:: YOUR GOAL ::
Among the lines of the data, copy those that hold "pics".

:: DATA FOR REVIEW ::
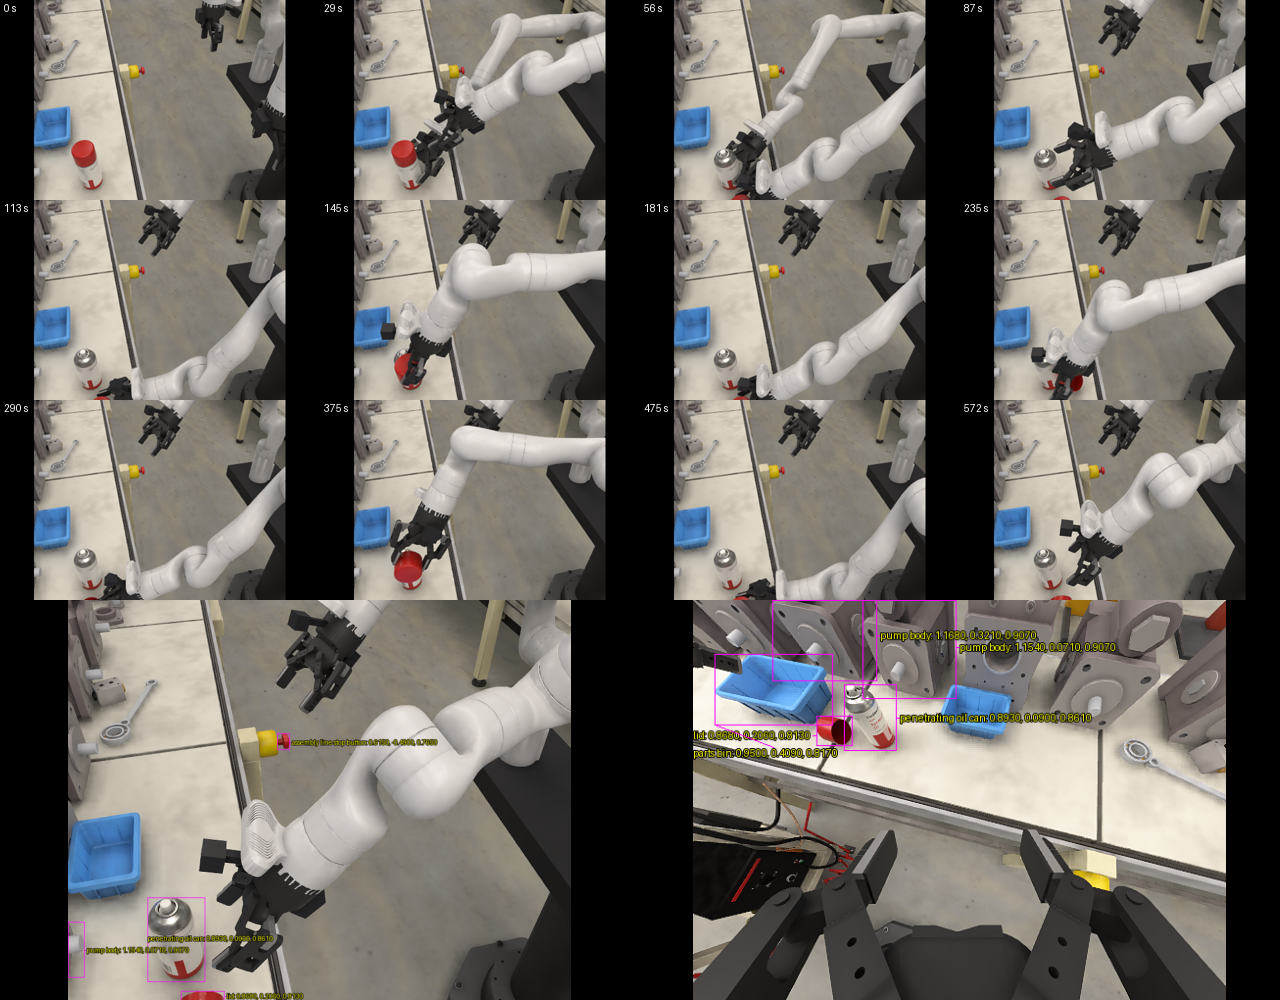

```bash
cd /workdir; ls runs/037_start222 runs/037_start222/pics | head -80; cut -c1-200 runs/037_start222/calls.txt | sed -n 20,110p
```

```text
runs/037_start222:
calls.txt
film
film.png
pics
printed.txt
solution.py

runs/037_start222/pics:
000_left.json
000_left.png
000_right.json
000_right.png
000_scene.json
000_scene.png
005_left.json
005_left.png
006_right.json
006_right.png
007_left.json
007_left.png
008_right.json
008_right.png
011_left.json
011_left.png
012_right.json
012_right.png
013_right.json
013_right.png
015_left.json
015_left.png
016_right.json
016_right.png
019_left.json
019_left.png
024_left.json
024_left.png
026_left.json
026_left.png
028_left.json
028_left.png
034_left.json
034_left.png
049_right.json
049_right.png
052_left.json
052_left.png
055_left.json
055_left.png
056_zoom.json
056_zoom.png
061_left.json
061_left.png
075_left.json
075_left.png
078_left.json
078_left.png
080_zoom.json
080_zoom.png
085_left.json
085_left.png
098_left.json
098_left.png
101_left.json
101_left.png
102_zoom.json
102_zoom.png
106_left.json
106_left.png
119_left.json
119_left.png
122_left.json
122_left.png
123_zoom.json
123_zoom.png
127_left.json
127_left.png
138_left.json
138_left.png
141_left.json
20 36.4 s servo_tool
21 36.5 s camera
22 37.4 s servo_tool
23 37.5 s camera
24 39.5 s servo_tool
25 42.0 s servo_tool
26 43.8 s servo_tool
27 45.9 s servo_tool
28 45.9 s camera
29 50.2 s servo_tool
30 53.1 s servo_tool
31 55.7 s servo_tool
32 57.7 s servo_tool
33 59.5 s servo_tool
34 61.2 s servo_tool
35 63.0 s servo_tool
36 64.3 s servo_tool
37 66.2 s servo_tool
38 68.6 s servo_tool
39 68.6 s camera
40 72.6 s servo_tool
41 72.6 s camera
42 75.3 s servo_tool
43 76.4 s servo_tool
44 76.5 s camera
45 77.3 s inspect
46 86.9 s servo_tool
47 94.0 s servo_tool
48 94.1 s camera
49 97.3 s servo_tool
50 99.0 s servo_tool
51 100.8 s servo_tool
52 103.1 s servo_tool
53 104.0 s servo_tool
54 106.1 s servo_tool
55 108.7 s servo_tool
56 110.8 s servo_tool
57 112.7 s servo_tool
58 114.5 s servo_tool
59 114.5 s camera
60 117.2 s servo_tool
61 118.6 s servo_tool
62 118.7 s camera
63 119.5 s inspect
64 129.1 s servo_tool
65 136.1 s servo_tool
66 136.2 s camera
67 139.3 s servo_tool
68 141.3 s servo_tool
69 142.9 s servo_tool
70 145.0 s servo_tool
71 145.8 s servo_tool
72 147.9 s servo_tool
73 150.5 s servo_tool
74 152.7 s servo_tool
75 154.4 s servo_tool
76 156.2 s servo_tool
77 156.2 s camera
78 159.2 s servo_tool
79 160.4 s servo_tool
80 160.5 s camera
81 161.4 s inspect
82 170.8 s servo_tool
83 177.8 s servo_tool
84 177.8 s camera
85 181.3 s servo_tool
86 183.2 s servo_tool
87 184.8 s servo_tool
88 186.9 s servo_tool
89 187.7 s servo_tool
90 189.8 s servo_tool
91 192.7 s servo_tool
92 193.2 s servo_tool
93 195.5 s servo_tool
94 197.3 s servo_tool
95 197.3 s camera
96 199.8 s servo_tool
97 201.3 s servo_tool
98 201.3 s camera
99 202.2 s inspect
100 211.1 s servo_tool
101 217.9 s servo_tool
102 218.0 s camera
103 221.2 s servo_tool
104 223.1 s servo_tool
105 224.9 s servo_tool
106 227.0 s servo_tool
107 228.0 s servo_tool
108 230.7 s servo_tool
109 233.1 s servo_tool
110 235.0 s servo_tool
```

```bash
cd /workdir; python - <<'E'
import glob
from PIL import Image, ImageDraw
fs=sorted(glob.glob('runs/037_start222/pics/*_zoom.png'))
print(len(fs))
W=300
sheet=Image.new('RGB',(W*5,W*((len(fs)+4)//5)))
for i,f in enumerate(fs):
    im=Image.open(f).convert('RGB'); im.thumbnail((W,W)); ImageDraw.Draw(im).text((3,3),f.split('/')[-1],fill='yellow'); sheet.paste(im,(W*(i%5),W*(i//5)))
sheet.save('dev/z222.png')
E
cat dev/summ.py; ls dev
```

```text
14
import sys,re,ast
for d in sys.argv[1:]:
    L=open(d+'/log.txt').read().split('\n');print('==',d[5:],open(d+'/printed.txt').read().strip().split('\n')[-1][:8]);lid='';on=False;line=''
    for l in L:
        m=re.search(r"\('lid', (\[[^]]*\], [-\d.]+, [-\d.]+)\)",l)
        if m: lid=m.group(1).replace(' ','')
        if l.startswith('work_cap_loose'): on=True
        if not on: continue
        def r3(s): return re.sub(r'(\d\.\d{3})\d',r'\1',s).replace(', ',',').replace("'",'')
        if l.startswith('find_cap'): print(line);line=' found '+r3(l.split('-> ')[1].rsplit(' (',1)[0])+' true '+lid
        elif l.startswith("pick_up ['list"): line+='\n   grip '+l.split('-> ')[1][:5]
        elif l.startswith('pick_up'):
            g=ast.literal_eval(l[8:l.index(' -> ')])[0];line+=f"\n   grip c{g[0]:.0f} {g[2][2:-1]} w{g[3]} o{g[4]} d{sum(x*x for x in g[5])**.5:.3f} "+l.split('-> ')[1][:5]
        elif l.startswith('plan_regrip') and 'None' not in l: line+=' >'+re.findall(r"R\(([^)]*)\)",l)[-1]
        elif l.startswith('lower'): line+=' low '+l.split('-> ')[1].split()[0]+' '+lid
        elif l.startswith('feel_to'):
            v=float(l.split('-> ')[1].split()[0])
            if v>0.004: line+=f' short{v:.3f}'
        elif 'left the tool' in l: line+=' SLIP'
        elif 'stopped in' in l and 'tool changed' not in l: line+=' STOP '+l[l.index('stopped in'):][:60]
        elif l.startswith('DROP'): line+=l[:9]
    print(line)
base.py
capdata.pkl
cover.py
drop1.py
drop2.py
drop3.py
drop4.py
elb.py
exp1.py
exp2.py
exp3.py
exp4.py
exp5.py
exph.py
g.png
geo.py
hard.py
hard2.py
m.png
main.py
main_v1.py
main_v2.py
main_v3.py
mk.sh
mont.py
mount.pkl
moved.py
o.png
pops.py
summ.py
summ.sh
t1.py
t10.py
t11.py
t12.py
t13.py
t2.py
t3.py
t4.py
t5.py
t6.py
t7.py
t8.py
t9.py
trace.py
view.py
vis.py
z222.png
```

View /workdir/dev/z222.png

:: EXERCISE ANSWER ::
cd /workdir; ls runs/037_start222 runs/037_start222/pics | head -80; cut -c1-200 runs/037_start222/calls.txt | sed -n 20,110p
pics
runs/037_start222/pics:
fs=sorted(glob.glob('runs/037_start222/pics/*_zoom.png'))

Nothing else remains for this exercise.